南喬師匠はそんなに頻繁に自分の会を開かれていないので、もしかしてものすごい数のお客さんなのでは…という予感がして、少し早めに行ってみたら案の定入口からごった返していてびっくり。
お手伝いの方も大勢いらして、なんとビールやお酒、お弁当なども販売されている。それも定価で!すごいサービスのよさ。
なんか地元のお祭りに来たようなアットホームな雰囲気。
うわー、ビール飲んじゃおうかなぁ!と思ったけれど、この日はなんかお疲れ気味だったので飲んだら寝ちゃうかもと思って我慢。
会場にはすでに人が大勢入っていて、前の方の座布団席も前の方から埋まっていく。すごいすごい。
一人だったので前方の椅子席に座れて、ほっ。


・かな文「金明竹
・正太郎「反対俥」
・南喬「ちはやふる
・南喬「青菜」
~仲入り~
・花島皆子 マジック
・南喬「池田大助」


南喬師匠「ちはやふる
この会、もう以前からやられているらしいのだけれど、今日が一番の大入りとのこと。
楽屋では狂喜乱舞。みんなが言ってる。「なんだ、客っていうのは来ようと思えば来られるんだな」。
いつものまくらだけど、この状況にぴったりで大笑い。

私事ですけど今年70歳になりました、と南喬師匠。
今の時代、70なんてどうってことない。でも私にとっては結構意味のある数字なんです。
というのは私は15歳の時に先代の金馬師匠のもとに入門しました。
その2年後に金馬が亡くなりまして、それが70歳だったんです。
私ほんとにびっくりしちゃいまして。金馬も死ぬんだ?と思って。金馬は死なないと思っていたんですな。
だから私は何がなんでも金馬よりは長生きしよう、っていうのが目標でした。
芸ではとてもじゃないけど師匠に追いつけないけど年齢だけはとにかく上へ、というわけです。
だからそれが達成できたので私にとったら大きな出来事でした。

で、次に入門したのが小南で、この師匠が76歳で亡くなってる。
ですから次は私76歳を目指します。
その後入門したのが先代の小さん。この師匠が85歳ですから、とにかくそれまでは長生きしたいですね。

そんなまくらから「ちはやふる」。
もうこの「ちはやふる」が私が今まで見た「ちはや」の中でピカイチにおかしくて。
ご隠居とくまさんの会話だけで楽しい。なんだろう。肩の力が抜けていてすごく自由で弾むような楽しさ。
ご隠居がくまさんに「竜田川と言うから、川だと思うかい?」と聞くだけ聞いて「そこが畜生の浅ましさ」と切り捨てるところから、浪花節で語るところの歌のまずさから、女乞食が弾むところから…聞きなれた噺なのに隅から隅まで楽しくて笑いっぱなし。

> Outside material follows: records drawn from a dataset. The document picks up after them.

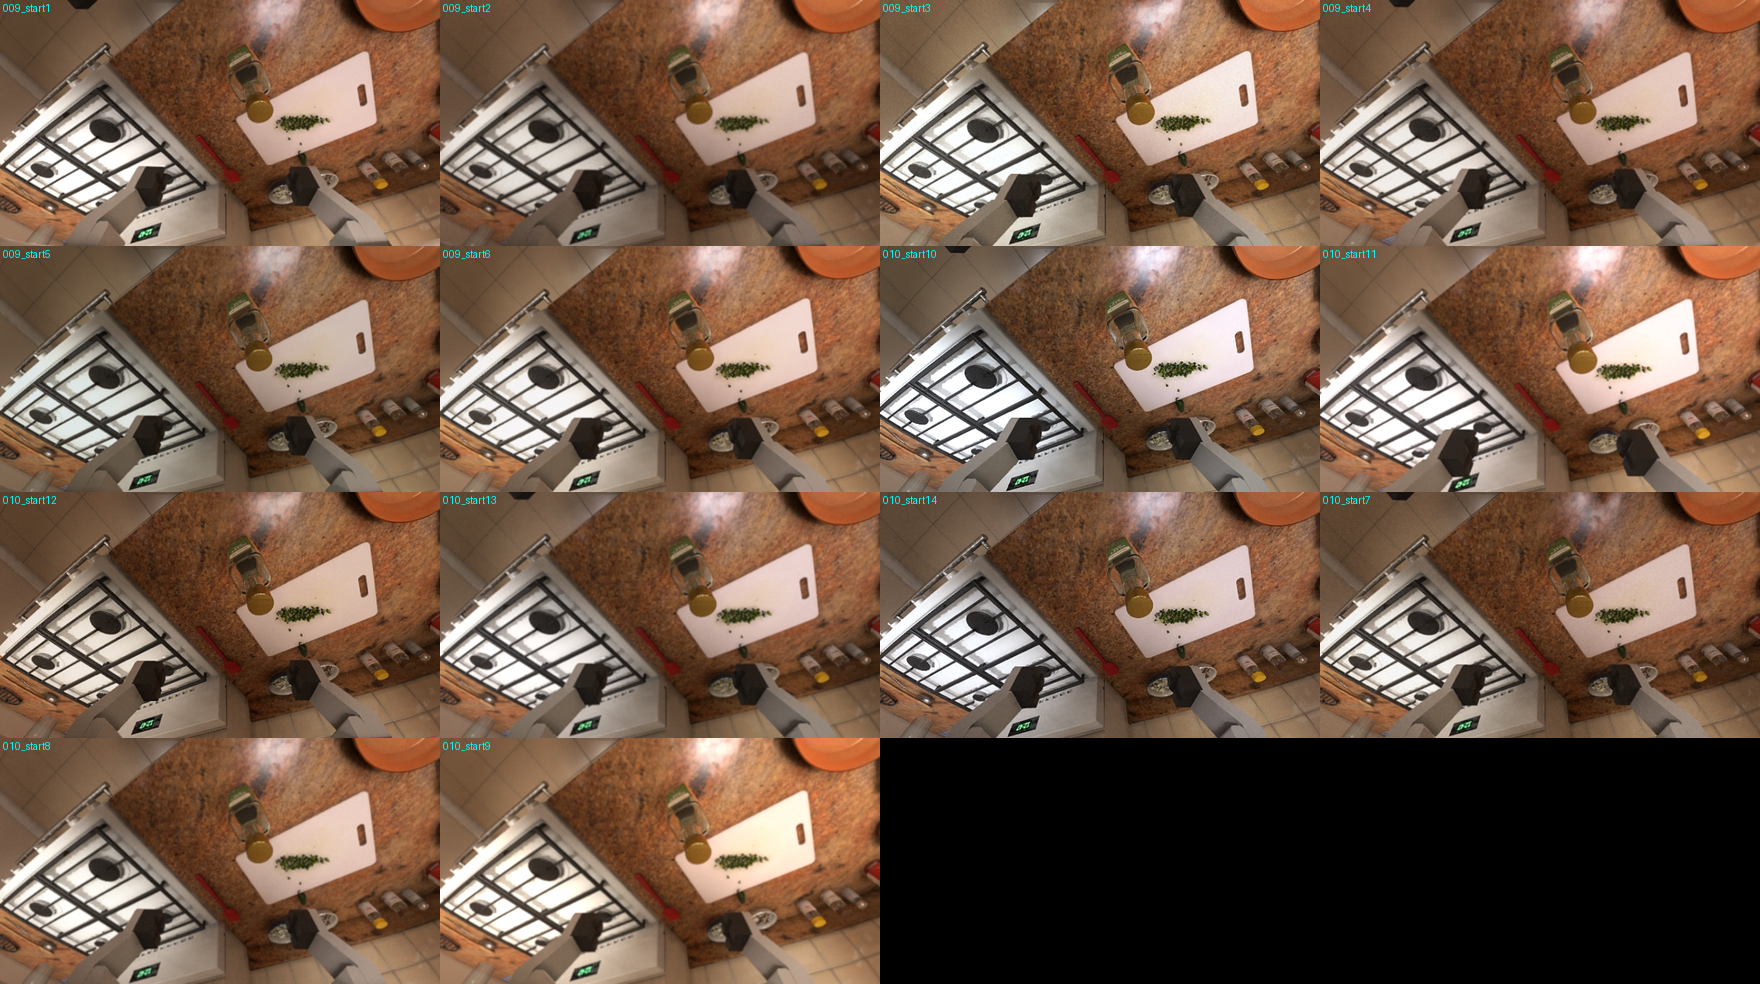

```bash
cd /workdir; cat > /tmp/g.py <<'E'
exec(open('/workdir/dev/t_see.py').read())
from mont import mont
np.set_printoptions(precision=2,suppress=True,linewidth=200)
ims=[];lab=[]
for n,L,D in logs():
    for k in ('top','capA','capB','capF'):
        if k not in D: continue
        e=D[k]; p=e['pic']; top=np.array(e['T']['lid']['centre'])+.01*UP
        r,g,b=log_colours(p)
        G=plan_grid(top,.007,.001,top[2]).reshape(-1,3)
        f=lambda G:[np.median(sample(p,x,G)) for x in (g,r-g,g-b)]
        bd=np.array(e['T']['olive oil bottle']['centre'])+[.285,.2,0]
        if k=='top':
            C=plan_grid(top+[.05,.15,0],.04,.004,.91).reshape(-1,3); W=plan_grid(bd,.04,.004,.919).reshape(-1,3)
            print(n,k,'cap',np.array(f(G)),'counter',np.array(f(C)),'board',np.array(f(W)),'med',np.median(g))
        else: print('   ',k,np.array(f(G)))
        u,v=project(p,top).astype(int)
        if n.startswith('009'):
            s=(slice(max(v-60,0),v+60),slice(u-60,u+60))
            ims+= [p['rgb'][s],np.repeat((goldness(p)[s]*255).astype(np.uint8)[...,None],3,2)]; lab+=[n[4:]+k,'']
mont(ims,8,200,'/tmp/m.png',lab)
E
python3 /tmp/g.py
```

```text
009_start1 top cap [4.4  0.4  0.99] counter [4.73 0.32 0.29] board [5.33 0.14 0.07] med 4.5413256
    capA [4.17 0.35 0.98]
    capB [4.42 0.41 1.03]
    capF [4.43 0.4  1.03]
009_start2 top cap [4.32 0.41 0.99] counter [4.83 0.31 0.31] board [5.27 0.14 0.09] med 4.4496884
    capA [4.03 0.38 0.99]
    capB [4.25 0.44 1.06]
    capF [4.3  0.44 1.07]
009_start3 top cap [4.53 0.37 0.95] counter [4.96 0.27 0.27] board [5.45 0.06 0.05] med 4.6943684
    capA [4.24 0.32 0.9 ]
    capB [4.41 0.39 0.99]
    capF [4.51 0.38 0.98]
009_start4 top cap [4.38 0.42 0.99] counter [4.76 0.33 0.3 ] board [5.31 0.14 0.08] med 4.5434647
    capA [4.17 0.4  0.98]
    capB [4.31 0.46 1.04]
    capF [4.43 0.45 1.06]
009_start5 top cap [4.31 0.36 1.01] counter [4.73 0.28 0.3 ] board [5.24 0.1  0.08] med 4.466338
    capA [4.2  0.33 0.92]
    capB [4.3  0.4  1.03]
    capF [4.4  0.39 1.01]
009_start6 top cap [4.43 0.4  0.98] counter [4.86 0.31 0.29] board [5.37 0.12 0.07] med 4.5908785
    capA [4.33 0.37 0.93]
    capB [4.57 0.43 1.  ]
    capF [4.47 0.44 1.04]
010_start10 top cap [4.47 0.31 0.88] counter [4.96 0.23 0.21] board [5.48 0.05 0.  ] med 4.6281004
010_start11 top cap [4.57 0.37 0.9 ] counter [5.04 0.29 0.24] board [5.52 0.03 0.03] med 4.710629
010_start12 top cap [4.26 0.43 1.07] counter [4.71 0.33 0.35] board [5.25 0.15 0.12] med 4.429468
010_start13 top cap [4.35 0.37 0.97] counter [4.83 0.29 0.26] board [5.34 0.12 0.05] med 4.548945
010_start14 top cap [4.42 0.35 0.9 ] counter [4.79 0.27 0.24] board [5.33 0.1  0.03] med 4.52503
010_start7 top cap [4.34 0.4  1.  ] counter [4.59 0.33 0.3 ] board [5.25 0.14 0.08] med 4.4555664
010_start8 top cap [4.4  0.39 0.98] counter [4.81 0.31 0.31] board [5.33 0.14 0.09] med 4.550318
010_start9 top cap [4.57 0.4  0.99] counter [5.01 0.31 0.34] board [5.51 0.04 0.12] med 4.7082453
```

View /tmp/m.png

いやぁー楽しい、南喬師匠。私この師匠の落語、かーなーり好きだな。

南喬師匠「青菜」
そのまま席を立たずに二席目。
「あんまりこういうことはしないんですが」と南喬師匠。
三席聞けるなんて幸せすぎる!

江戸版の「青菜」だけど、旦那が小三治師匠がされるのよりもう少しラフで、そういう意味では少し上方版っぽくもある。もしかしてこれが小南イズムなのかしら、なんて勝手な想像。
繰り返しも少なくごくあっさりしていてしつこくない。
大工さんが手酌で酒をぐびぐび飲むのが楽しい。

家に帰ってきてからのおかみさんとのやり取りも、おかみさんに大物感があって素敵だ。
楽しかった~。

南喬師匠「池田大助」
ネタ出しされていたので初めて聞く噺だと思っていたら、「佐々木政談」だった!
大岡越前に威厳があってでもさっぱりしていてそこがいい。
子どもも小生意気だけどけろっとしていてかわいい。

時々どきっとするようなくすぐりが入るのも楽しかった。
私この噺そんなに好きじゃないんだけど、南喬師匠のは御奉行様が子どもとのやりとりを楽しんでいるのが感じられて、そこが好きだったな。